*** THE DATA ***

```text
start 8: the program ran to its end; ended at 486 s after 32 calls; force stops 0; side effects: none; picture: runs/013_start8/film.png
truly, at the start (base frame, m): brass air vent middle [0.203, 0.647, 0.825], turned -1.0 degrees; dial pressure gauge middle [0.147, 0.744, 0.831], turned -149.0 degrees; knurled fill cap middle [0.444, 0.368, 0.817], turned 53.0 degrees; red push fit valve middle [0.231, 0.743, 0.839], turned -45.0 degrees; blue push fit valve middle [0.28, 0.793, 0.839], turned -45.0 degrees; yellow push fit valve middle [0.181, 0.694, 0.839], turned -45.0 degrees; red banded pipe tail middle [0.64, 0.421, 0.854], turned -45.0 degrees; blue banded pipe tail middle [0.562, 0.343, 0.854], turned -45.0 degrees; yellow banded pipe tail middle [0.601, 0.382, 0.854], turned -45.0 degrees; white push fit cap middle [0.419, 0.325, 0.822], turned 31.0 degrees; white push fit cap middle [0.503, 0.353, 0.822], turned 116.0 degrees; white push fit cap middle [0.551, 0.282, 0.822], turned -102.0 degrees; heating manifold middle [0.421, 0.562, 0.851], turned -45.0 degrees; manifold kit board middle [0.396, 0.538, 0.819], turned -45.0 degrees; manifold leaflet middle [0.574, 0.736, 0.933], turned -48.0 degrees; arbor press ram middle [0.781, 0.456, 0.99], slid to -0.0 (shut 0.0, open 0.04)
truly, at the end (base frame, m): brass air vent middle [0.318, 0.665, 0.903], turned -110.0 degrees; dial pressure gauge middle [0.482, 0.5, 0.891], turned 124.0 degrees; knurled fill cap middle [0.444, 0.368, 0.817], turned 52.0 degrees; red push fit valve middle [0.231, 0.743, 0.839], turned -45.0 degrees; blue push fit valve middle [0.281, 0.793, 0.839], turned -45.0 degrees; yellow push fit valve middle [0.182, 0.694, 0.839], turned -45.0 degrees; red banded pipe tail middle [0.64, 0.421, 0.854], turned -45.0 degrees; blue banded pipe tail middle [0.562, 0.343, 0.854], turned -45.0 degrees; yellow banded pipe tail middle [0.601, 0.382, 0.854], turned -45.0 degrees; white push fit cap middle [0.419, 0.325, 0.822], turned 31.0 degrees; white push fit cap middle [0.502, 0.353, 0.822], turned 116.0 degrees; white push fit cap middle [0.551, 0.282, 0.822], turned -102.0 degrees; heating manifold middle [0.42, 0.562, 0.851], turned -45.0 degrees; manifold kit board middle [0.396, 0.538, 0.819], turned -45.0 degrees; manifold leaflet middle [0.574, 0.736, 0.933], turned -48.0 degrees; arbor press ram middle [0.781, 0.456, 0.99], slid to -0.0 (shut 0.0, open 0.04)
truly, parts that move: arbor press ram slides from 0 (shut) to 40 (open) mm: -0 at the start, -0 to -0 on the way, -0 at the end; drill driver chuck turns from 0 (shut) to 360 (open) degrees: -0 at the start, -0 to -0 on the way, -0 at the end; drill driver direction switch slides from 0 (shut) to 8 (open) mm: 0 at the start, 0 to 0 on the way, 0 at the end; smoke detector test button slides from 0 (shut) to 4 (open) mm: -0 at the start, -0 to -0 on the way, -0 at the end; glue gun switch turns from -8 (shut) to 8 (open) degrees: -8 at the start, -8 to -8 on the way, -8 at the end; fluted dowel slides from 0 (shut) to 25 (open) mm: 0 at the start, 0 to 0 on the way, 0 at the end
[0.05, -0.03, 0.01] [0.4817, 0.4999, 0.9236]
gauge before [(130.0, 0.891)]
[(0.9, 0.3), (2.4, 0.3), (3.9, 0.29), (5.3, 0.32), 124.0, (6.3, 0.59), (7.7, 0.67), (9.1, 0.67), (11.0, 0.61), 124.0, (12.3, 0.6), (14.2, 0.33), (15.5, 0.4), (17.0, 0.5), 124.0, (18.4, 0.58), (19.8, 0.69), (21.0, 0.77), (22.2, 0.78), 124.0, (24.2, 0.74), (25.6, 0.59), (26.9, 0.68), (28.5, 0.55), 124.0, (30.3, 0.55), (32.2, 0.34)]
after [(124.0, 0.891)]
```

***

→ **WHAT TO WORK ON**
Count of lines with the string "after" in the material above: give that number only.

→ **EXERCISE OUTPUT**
2